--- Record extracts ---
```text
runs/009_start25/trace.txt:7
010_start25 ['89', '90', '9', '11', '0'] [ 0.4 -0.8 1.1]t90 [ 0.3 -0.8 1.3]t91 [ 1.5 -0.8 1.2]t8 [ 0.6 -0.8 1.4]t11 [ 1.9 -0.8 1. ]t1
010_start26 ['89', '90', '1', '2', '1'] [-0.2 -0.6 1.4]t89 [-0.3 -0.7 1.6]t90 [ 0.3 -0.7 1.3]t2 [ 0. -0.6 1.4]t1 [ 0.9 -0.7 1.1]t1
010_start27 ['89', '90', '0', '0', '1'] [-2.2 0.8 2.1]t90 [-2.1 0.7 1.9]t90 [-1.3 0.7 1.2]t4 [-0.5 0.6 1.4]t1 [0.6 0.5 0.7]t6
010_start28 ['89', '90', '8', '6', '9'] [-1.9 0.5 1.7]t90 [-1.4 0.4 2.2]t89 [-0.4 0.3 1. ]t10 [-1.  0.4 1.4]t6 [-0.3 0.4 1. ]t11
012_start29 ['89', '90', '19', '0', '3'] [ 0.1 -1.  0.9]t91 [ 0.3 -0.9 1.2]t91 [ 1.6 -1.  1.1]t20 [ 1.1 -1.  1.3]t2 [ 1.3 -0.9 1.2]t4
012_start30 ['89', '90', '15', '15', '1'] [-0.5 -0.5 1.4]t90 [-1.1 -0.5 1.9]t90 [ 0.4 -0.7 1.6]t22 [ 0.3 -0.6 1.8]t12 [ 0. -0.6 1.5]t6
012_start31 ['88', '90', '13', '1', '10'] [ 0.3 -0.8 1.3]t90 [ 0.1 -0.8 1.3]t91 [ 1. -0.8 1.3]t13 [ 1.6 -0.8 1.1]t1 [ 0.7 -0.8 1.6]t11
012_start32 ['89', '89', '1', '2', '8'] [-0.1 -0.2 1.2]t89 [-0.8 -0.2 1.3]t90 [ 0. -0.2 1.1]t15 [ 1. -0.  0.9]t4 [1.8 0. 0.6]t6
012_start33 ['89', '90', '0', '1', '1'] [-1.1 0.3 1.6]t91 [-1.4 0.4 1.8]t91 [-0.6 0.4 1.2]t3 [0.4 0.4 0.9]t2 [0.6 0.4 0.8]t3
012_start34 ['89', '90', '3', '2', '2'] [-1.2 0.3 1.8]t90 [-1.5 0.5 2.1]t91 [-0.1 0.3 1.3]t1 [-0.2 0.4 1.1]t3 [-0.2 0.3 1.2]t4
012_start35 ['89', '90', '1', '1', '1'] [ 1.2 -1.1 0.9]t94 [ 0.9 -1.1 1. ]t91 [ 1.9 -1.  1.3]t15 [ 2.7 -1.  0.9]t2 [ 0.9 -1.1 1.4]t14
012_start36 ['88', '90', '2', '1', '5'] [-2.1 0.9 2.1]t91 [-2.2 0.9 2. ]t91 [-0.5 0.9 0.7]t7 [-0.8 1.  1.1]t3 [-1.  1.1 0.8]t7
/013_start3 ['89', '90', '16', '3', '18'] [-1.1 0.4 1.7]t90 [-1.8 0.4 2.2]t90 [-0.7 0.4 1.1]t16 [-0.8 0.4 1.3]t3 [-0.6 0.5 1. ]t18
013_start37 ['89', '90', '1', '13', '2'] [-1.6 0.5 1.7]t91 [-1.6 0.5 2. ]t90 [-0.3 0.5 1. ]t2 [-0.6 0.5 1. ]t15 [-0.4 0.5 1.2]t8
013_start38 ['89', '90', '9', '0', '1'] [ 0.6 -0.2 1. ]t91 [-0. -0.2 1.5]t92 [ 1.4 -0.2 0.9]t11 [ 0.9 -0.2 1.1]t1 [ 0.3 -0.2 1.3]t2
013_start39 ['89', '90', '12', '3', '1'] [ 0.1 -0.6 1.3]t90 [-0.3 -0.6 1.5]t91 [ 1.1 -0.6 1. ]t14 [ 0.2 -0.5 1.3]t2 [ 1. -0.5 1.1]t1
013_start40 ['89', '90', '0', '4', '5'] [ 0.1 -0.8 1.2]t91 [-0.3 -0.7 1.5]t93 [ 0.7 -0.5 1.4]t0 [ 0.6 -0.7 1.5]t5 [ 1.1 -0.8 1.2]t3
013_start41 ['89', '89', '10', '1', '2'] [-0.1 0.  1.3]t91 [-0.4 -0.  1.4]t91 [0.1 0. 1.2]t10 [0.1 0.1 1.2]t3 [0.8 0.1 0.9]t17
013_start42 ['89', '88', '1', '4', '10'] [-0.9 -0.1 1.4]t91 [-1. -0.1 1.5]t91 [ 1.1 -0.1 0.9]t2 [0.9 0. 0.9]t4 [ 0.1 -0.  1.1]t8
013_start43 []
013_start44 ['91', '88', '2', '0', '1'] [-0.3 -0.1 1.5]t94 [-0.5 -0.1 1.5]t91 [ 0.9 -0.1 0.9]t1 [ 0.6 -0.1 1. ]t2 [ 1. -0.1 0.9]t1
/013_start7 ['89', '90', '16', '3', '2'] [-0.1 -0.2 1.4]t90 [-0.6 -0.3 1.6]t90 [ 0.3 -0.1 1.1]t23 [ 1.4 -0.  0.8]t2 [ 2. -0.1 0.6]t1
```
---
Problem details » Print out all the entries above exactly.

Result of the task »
```text
runs/009_start25/trace.txt:7
010_start25 ['89', '90', '9', '11', '0'] [ 0.4 -0.8 1.1]t90 [ 0.3 -0.8 1.3]t91 [ 1.5 -0.8 1.2]t8 [ 0.6 -0.8 1.4]t11 [ 1.9 -0.8 1. ]t1
010_start26 ['89', '90', '1', '2', '1'] [-0.2 -0.6 1.4]t89 [-0.3 -0.7 1.6]t90 [ 0.3 -0.7 1.3]t2 [ 0. -0.6 1.4]t1 [ 0.9 -0.7 1.1]t1
010_start27 ['89', '90', '0', '0', '1'] [-2.2 0.8 2.1]t90 [-2.1 0.7 1.9]t90 [-1.3 0.7 1.2]t4 [-0.5 0.6 1.4]t1 [0.6 0.5 0.7]t6
010_start28 ['89', '90', '8', '6', '9'] [-1.9 0.5 1.7]t90 [-1.4 0.4 2.2]t89 [-0.4 0.3 1. ]t10 [-1.  0.4 1.4]t6 [-0.3 0.4 1. ]t11
012_start29 ['89', '90', '19', '0', '3'] [ 0.1 -1.  0.9]t91 [ 0.3 -0.9 1.2]t91 [ 1.6 -1.  1.1]t20 [ 1.1 -1.  1.3]t2 [ 1.3 -0.9 1.2]t4
012_start30 ['89', '90', '15', '15', '1'] [-0.5 -0.5 1.4]t90 [-1.1 -0.5 1.9]t90 [ 0.4 -0.7 1.6]t22 [ 0.3 -0.6 1.8]t12 [ 0. -0.6 1.5]t6
012_start31 ['88', '90', '13', '1', '10'] [ 0.3 -0.8 1.3]t90 [ 0.1 -0.8 1.3]t91 [ 1. -0.8 1.3]t13 [ 1.6 -0.8 1.1]t1 [ 0.7 -0.8 1.6]t11
012_start32 ['89', '89', '1', '2', '8'] [-0.1 -0.2 1.2]t89 [-0.8 -0.2 1.3]t90 [ 0. -0.2 1.1]t15 [ 1. -0.  0.9]t4 [1.8 0. 0.6]t6
012_start33 ['89', '90', '0', '1', '1'] [-1.1 0.3 1.6]t91 [-1.4 0.4 1.8]t91 [-0.6 0.4 1.2]t3 [0.4 0.4 0.9]t2 [0.6 0.4 0.8]t3
012_start34 ['89', '90', '3', '2', '2'] [-1.2 0.3 1.8]t90 [-1.5 0.5 2.1]t91 [-0.1 0.3 1.3]t1 [-0.2 0.4 1.1]t3 [-0.2 0.3 1.2]t4
012_start35 ['89', '90', '1', '1', '1'] [ 1.2 -1.1 0.9]t94 [ 0.9 -1.1 1. ]t91 [ 1.9 -1.  1.3]t15 [ 2.7 -1.  0.9]t2 [ 0.9 -1.1 1.4]t14
012_start36 ['88', '90', '2', '1', '5'] [-2.1 0.9 2.1]t91 [-2.2 0.9 2. ]t91 [-0.5 0.9 0.7]t7 [-0.8 1.  1.1]t3 [-1.  1.1 0.8]t7
/013_start3 ['89', '90', '16', '3', '18'] [-1.1 0.4 1.7]t90 [-1.8 0.4 2.2]t90 [-0.7 0.4 1.1]t16 [-0.8 0.4 1.3]t3 [-0.6 0.5 1. ]t18
013_start37 ['89', '90', '1', '13', '2'] [-1.6 0.5 1.7]t91 [-1.6 0.5 2. ]t90 [-0.3 0.5 1. ]t2 [-0.6 0.5 1. ]t15 [-0.4 0.5 1.2]t8
013_start38 ['89', '90', '9', '0', '1'] [ 0.6 -0.2 1. ]t91 [-0. -0.2 1.5]t92 [ 1.4 -0.2 0.9]t11 [ 0.9 -0.2 1.1]t1 [ 0.3 -0.2 1.3]t2
013_start39 ['89', '90', '12', '3', '1'] [ 0.1 -0.6 1.3]t90 [-0.3 -0.6 1.5]t91 [ 1.1 -0.6 1. ]t14 [ 0.2 -0.5 1.3]t2 [ 1. -0.5 1.1]t1
013_start40 ['89', '90', '0', '4', '5'] [ 0.1 -0.8 1.2]t91 [-0.3 -0.7 1.5]t93 [ 0.7 -0.5 1.4]t0 [ 0.6 -0.7 1.5]t5 [ 1.1 -0.8 1.2]t3
013_start41 ['89', '89', '10', '1', '2'] [-0.1 0.  1.3]t91 [-0.4 -0.  1.4]t91 [0.1 0. 1.2]t10 [0.1 0.1 1.2]t3 [0.8 0.1 0.9]t17
013_start42 ['89', '88', '1', '4', '10'] [-0.9 -0.1 1.4]t91 [-1. -0.1 1.5]t91 [ 1.1 -0.1 0.9]t2 [0.9 0. 0.9]t4 [ 0.1 -0.  1.1]t8
013_start43 []
013_start44 ['91', '88', '2', '0', '1'] [-0.3 -0.1 1.5]t94 [-0.5 -0.1 1.5]t91 [ 0.9 -0.1 0.9]t1 [ 0.6 -0.1 1. ]t2 [ 1. -0.1 0.9]t1
/013_start7 ['89', '90', '16', '3', '2'] [-0.1 -0.2 1.4]t90 [-0.6 -0.3 1.6]t90 [ 0.3 -0.1 1.1]t23 [ 1.4 -0.  0.8]t2 [ 2. -0.1 0.6]t1
```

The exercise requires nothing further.